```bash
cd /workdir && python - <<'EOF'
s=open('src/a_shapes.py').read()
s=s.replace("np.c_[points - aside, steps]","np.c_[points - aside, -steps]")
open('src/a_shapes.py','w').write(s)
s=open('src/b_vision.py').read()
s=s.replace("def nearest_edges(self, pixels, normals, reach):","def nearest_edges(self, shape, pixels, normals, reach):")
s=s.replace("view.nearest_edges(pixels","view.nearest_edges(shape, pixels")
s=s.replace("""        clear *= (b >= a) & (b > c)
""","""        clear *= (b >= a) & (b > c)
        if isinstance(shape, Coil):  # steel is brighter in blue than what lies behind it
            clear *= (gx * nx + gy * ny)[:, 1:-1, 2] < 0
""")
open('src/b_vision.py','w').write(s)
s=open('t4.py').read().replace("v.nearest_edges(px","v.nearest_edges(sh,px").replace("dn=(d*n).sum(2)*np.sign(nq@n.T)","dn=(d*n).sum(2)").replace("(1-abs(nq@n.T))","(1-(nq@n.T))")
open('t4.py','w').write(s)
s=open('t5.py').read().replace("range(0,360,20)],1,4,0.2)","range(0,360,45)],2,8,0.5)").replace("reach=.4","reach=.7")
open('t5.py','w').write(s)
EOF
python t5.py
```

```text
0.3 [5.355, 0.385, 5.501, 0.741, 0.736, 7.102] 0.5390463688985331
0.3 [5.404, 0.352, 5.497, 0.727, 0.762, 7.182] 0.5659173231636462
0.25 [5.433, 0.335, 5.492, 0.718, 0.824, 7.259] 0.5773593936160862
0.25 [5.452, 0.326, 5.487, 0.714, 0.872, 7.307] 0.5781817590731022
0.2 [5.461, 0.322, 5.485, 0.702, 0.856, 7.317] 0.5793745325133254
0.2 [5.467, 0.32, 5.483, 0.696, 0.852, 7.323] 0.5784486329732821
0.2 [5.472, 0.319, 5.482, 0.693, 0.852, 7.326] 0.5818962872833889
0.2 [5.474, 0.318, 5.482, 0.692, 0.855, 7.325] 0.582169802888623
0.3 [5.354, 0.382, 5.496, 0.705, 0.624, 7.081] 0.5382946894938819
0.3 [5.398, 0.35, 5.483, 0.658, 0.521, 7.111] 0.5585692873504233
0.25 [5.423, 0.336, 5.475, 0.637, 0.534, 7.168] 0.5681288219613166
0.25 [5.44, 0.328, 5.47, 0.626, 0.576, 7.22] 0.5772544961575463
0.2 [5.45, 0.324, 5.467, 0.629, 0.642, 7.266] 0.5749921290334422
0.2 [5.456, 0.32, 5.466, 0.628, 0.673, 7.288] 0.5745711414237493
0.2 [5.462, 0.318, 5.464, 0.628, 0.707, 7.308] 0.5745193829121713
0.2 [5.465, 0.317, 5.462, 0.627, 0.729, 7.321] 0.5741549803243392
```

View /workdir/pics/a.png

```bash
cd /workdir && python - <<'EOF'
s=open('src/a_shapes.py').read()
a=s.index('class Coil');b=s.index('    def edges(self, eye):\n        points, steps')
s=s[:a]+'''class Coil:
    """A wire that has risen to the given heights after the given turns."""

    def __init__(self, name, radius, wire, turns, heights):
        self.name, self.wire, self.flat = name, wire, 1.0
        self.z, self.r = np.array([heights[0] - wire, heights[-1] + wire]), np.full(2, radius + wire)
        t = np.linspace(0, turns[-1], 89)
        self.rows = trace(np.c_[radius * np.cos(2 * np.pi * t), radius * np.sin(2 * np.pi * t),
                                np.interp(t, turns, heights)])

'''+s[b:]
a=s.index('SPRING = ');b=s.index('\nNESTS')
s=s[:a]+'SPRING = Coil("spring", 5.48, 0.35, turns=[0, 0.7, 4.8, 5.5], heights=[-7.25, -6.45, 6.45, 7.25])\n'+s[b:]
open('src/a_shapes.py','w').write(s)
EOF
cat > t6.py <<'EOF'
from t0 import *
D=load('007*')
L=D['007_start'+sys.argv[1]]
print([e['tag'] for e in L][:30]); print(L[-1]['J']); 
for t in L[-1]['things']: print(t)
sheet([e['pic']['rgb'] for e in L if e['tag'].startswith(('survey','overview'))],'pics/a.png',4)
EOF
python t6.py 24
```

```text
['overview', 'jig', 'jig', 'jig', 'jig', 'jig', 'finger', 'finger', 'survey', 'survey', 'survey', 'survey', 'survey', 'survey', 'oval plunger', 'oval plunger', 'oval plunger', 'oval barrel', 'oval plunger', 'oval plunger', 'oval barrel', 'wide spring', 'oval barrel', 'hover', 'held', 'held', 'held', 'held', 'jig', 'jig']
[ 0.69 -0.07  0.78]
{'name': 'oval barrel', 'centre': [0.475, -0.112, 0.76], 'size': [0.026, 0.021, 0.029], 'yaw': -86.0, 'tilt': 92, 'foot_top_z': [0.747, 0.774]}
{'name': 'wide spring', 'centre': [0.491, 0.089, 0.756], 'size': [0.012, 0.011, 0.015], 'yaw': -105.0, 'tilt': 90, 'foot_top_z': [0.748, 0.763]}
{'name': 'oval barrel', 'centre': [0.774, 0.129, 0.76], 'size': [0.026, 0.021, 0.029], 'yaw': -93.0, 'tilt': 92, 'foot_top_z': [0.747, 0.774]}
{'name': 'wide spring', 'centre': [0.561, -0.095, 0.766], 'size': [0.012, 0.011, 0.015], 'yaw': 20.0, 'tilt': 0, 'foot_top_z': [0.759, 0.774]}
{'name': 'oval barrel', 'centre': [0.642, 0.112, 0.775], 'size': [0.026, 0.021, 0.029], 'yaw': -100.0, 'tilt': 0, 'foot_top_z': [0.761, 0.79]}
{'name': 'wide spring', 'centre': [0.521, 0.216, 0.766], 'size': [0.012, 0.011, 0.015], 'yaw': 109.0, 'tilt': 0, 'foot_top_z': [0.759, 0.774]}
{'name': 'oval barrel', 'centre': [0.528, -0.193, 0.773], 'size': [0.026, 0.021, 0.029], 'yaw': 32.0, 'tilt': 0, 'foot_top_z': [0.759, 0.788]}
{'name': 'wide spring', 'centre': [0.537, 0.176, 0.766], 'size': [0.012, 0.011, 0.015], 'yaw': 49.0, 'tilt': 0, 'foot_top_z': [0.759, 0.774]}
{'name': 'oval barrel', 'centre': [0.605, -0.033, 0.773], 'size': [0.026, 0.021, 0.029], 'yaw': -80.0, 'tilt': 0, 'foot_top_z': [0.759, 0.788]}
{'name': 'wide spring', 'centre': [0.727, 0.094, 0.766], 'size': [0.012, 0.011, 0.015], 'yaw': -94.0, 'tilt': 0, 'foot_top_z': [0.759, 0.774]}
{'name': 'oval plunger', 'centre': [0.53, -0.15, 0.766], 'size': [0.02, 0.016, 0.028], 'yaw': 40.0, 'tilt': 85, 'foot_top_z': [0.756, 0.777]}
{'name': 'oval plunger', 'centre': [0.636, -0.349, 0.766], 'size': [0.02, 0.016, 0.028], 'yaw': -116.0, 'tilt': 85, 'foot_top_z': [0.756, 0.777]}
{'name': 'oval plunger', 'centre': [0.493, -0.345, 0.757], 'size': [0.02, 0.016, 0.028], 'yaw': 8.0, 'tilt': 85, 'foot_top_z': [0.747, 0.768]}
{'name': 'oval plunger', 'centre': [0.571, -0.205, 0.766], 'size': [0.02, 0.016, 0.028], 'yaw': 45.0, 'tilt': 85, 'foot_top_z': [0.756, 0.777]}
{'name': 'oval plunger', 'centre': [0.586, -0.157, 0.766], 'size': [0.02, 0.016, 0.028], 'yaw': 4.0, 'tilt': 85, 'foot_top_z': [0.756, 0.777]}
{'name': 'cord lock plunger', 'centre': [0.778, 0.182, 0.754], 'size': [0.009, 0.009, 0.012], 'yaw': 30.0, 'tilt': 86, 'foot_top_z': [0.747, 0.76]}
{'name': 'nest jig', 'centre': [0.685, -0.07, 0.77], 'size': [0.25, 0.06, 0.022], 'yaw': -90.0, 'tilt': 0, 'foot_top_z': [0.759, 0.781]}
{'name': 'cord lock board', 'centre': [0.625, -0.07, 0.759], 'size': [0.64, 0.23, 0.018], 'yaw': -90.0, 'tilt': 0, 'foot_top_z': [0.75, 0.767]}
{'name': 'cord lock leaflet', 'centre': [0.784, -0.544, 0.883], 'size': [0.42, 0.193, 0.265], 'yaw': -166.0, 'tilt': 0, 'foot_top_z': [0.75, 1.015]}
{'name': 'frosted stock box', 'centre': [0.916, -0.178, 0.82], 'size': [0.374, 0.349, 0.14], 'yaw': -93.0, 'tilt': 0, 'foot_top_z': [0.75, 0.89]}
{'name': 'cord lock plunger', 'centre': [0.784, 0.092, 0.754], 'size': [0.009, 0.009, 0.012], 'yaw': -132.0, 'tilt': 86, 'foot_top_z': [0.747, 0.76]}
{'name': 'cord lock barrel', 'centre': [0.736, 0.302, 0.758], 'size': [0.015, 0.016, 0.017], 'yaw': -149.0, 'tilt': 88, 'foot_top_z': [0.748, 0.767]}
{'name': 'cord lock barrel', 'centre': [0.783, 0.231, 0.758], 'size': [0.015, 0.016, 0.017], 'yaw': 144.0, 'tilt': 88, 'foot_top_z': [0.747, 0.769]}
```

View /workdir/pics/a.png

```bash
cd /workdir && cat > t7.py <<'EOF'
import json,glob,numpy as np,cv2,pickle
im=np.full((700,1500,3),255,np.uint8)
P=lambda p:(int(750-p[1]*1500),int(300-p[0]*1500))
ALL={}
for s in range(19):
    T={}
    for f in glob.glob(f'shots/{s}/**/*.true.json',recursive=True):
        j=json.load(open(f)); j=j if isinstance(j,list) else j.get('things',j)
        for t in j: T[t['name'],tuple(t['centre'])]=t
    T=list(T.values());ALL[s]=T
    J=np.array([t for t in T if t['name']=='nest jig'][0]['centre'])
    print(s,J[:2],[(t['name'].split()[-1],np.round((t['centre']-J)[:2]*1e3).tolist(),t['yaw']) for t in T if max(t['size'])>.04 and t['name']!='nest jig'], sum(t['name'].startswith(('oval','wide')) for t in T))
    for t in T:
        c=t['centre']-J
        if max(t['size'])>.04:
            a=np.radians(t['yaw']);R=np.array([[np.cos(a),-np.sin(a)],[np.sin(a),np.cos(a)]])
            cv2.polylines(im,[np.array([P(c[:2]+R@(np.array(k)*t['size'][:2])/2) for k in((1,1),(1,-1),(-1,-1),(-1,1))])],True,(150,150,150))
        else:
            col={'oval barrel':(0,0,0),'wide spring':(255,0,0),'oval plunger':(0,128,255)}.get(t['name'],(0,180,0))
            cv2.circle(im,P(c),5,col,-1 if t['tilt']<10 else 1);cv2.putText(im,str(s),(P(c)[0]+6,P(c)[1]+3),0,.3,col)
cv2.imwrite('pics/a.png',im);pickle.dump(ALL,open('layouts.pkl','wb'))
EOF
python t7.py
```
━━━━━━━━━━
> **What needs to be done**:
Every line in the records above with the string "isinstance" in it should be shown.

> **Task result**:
        if isinstance(shape, Coil):  # steel is brighter in blue than what lies behind it
        j=json.load(open(f)); j=j if isinstance(j,list) else j.get('things',j)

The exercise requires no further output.